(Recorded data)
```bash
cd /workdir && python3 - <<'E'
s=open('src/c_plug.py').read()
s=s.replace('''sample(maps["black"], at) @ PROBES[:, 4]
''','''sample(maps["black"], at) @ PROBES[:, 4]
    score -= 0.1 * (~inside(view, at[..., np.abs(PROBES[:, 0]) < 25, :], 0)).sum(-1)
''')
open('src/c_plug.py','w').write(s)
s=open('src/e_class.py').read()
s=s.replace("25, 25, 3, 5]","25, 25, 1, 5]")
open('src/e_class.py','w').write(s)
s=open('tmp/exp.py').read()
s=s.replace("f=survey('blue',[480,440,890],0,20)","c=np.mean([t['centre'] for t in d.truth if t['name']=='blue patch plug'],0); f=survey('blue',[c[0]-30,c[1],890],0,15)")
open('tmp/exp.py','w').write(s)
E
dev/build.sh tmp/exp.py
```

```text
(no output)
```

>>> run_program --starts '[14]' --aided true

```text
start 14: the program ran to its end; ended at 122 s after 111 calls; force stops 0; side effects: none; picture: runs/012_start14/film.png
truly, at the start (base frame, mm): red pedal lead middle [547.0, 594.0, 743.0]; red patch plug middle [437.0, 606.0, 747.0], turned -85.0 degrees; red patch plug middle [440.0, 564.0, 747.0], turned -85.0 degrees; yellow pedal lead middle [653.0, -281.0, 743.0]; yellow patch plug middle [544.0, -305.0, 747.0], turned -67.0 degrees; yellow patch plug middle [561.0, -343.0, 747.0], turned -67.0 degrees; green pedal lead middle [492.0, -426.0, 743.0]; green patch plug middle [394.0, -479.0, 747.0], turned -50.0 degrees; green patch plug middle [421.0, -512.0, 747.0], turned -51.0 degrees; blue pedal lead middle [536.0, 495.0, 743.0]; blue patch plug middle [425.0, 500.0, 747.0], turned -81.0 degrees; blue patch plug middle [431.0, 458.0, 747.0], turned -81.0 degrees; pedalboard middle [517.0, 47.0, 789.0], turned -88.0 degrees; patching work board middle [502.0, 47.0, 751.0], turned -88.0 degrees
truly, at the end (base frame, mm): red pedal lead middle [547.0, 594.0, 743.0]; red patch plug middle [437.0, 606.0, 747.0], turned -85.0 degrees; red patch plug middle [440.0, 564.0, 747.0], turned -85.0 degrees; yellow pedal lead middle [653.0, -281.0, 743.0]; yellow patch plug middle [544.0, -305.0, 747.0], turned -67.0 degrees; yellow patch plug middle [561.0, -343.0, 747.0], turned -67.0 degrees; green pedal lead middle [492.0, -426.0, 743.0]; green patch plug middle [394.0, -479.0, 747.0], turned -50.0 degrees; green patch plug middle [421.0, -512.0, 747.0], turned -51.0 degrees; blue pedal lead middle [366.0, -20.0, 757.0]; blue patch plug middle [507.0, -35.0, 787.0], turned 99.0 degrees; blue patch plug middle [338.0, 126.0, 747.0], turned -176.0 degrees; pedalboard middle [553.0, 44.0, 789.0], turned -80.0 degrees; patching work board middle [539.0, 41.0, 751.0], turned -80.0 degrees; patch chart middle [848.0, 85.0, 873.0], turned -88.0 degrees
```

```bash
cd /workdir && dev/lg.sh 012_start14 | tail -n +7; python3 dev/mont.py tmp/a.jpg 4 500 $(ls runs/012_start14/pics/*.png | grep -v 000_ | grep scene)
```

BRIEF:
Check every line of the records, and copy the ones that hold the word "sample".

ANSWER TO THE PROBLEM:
s=s.replace('''sample(maps["black"], at) @ PROBES[:, 4]
''','''sample(maps["black"], at) @ PROBES[:, 4]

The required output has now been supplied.